Stop Maligning Trump Voters

Stop Generalizing about Trump Voters
In 2020, it has become regrettably common to make generalizations about Trump voters — they are racists, cruel, lazy, and whatever other adjectives the writer or speaker chooses to employ. Such persons are treating Trump voters in ways that would never treat voters for other candidates.
Bill Clinton has been credibly accused of rape, yet it is not common to accuse male Clinton supporters of misogyny and complicity in sexual assault. George W. Bush won reelection in 2004 after it had become painfully clear that the Iraq war had been based on lies and was being bungled horribly. Yet, I have never heard anyone accuse Bush voters as a group of being war mongers. Hillary Clinton supported both the Iraq war and the disastrous Libya intervention, yet no one generalizes about her voters on the basis of these decisions. Both Clinton and Biden supported the 1994 crime bill which imprisoned many persons of color for cruelly long periods of time and did so using “super predator” rhetoric which had a racist ring to it. Yet no one accuses Clinton and Biden supporters of being racists.

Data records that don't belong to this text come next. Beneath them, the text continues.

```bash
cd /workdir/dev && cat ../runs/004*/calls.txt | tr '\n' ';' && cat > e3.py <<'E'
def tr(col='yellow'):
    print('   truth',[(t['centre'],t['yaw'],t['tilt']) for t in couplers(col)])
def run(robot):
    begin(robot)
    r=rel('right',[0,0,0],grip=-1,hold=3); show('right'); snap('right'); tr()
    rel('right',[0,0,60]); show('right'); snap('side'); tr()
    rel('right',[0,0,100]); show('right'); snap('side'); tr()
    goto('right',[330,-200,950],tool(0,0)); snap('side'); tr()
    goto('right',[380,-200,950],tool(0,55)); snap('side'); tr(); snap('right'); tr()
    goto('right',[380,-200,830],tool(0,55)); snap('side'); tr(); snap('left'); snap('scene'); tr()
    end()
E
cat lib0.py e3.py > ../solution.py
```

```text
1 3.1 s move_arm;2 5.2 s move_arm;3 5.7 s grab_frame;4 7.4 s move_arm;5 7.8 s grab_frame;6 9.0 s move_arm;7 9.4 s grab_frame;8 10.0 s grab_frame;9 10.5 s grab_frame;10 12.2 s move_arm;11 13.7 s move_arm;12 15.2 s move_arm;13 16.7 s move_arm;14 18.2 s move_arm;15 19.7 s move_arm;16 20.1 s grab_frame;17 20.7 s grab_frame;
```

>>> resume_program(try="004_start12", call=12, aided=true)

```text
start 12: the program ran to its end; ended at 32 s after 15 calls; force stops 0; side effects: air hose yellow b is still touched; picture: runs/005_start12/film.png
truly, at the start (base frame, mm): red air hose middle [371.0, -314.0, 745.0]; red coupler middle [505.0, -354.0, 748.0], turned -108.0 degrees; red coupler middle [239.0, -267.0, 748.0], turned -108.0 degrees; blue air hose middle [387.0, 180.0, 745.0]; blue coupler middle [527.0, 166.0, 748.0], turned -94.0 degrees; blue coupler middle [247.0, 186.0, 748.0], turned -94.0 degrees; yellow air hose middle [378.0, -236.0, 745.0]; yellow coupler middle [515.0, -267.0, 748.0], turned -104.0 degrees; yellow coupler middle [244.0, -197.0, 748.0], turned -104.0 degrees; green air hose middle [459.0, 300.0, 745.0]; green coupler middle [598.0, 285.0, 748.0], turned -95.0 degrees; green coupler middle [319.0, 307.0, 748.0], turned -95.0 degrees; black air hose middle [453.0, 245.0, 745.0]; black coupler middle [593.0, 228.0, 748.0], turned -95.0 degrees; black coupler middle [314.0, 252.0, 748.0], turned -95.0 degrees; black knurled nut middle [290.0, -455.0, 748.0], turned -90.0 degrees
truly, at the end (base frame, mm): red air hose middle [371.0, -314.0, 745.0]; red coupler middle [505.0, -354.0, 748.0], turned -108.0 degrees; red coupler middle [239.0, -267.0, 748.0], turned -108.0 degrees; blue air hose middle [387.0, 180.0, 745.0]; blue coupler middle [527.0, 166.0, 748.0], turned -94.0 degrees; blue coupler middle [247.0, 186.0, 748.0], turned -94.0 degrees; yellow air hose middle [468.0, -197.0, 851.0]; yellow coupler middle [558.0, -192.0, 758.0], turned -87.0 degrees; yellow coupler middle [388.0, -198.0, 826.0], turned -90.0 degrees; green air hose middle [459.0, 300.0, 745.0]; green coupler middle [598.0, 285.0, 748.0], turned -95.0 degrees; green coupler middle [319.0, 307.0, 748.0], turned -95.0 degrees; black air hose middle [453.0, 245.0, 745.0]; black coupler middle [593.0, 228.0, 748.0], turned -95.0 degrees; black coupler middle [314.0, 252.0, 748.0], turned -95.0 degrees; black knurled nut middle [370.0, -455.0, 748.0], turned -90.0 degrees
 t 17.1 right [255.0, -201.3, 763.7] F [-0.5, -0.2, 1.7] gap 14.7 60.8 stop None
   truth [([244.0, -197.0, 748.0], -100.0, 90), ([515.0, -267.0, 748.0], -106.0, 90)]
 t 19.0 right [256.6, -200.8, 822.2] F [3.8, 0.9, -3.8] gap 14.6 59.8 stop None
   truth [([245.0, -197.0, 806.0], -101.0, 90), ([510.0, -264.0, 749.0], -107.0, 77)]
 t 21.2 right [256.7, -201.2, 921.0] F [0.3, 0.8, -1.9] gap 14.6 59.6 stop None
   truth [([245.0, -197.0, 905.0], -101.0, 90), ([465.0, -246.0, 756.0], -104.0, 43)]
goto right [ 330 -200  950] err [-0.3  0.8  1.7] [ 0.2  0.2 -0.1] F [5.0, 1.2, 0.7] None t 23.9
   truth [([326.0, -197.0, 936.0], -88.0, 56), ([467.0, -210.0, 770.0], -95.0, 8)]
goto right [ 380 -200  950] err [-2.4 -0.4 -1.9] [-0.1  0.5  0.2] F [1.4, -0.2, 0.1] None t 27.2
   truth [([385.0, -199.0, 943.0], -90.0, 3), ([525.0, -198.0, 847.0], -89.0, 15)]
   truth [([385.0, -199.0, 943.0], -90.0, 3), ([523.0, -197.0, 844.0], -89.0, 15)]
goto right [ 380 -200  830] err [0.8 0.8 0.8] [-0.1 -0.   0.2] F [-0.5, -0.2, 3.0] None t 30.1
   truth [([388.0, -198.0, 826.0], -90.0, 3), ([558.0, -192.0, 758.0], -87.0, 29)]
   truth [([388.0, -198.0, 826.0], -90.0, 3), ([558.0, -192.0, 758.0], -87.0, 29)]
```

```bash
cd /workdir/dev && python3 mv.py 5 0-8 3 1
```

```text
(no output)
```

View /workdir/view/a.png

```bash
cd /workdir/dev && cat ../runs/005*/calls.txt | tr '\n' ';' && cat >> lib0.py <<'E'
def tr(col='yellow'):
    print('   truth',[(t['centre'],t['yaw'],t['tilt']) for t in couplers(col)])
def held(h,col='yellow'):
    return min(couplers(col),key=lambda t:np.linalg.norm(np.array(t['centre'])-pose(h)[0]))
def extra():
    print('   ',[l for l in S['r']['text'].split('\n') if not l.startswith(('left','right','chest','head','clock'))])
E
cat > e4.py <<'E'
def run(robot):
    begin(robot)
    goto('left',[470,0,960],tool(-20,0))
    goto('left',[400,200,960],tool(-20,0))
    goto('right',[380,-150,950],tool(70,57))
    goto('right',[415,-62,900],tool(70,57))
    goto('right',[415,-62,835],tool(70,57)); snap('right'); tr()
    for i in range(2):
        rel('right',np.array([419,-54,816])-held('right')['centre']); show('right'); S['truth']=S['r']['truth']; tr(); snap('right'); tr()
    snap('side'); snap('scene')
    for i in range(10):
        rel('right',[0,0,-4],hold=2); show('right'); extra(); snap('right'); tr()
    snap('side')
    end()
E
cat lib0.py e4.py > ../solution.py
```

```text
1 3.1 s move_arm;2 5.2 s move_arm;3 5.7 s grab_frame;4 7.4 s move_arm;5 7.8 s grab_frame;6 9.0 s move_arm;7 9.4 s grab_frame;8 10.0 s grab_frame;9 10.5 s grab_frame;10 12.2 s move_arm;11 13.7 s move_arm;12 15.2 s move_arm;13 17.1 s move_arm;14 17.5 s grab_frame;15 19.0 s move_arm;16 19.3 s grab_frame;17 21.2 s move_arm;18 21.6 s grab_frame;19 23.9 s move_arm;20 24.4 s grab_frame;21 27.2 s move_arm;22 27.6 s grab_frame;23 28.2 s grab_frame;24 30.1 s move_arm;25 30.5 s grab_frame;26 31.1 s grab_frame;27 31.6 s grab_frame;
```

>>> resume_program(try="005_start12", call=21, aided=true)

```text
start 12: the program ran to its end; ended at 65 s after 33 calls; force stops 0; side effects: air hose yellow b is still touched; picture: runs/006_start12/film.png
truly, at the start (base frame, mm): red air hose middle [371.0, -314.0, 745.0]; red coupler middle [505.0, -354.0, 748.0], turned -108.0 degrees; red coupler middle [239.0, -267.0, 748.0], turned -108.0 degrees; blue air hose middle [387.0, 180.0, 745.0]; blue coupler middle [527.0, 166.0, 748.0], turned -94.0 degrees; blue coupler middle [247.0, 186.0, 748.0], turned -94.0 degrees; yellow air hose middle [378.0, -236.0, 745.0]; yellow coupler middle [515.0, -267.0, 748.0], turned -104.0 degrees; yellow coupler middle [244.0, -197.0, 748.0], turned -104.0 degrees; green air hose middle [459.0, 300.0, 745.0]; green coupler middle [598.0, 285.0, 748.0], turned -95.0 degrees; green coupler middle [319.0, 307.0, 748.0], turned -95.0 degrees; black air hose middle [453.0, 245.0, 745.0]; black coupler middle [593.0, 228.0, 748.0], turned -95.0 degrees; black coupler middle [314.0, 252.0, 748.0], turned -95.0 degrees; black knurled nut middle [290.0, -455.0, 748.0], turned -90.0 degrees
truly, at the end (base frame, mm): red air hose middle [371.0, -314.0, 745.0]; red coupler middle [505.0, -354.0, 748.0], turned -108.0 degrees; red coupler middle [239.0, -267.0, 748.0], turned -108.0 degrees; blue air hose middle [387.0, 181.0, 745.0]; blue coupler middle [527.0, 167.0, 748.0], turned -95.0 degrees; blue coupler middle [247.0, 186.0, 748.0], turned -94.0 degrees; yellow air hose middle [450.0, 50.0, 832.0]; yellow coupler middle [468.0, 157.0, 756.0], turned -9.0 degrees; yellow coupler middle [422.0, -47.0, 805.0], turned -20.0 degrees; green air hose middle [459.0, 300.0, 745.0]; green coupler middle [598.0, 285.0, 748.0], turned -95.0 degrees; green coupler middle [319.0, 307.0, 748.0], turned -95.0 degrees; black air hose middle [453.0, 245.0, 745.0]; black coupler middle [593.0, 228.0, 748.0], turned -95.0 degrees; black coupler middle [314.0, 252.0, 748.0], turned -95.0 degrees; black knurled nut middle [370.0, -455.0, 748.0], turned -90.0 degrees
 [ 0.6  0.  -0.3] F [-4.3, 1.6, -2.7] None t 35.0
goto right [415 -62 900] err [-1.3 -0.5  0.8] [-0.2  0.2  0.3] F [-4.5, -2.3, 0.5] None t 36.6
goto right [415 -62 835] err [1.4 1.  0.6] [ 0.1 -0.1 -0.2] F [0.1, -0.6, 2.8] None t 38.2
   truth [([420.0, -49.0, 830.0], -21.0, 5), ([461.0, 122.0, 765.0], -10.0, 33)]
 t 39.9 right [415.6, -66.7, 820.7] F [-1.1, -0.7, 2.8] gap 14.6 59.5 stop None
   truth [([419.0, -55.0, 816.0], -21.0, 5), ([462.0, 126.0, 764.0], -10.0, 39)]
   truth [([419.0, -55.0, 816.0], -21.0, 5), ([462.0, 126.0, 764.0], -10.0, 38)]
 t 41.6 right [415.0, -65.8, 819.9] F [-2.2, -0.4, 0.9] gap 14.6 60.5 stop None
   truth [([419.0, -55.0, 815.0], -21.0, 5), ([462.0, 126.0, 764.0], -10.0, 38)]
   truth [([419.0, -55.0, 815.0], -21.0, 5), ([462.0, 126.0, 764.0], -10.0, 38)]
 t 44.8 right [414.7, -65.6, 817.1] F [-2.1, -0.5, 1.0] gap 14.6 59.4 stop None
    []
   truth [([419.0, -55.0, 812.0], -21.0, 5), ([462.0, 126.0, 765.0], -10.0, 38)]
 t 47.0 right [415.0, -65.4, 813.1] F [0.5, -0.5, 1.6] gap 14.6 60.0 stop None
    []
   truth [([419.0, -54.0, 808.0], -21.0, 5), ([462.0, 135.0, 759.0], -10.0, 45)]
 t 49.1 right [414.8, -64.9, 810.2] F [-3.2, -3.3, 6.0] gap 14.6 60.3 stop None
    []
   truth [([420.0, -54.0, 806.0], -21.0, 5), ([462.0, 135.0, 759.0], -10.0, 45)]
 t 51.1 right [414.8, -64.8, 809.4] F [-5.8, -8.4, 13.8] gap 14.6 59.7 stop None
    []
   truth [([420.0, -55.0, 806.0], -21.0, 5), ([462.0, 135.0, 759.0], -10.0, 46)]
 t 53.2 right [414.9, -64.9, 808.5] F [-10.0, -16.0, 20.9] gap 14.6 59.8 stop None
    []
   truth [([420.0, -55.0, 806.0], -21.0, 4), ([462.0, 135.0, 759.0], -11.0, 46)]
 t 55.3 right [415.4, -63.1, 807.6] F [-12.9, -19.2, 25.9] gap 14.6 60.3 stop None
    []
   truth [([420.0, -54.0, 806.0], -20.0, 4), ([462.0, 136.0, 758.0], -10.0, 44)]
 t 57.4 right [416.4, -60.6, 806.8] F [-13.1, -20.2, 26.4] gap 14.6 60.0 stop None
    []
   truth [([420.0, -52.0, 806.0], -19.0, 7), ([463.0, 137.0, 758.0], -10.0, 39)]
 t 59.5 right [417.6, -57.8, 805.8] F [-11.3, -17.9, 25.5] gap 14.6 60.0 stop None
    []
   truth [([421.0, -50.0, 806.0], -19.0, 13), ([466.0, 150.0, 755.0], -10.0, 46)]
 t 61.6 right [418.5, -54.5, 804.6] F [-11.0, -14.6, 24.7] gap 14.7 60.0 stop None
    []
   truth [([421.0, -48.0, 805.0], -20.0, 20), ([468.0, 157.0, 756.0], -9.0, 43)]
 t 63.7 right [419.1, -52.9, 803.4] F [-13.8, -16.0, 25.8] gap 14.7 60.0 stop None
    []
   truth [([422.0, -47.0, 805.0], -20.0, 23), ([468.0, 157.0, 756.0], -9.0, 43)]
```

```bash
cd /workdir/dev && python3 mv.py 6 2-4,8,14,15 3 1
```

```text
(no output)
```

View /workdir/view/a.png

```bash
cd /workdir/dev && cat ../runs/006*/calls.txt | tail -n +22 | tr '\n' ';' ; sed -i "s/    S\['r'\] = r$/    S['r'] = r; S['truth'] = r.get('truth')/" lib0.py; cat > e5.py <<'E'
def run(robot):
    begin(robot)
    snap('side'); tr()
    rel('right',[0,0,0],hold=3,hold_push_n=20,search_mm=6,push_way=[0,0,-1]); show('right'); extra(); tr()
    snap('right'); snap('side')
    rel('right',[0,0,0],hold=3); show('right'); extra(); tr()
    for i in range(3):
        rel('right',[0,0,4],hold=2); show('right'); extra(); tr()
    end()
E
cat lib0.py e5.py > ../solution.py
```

Rather, we avoid assuming that their supporters agreed with these positions and conclude that voters chose candidates on the basis of self-interest.
Why are Trump voters not given the same benefit of the doubt? After all, Trump has taken serious positions on foreign policy — against no-end foreign wars and — on trade — his voters may be wrong that NAFTA is the cause of their economic woes but being wrong is not racist. Others vote for him because they are conservative Christians and pro-life.
They believe that issues of war and peace, jobs, and their Christian faith matter more to them than racism. The demand, then, is not that voters not be racist but that they elevate anti-racism to the level of the most important issue there is. If you had lost a child in the Iraq war, what would you think is the most important issue?
An analysis of Trump’s rally crowds and how they respond to him supports this point. In the days leading up to the 2020 election, he decried wars that waste American blood and treasure, words that were greeted with sustained applause by his audiences.
Research by Douglas Kriner and Francis Shen shows that low and working class Americans are more likely to be injured in combat than soldiers from wealthier famzilies. Other research by the same men shows that those Obama-to-Trump states were those with high levels of casualties in the Iraq war.
Why should people who experience the hardships of war more than others vote for inept war hawks like Clinton and Biden? Why shouldn’t they vote for Trump, who is practically a lefty peacenik compared to the Democratic candidates who ran against him?
Incidentally, voting against war helps members of minority groups who are disproportionately likely to be low-income and thus more prone to combat injuries. In this case, an antiwar stance and an anti-racism stance dovetail admirably.
This disdain for Trump voters carries an unbearable stench of superiority both because such critics have probably not made the sacrifices and experienced the hardships that many Trump voters have and because such criticism fails to take into account the equally great failings of the other candidates.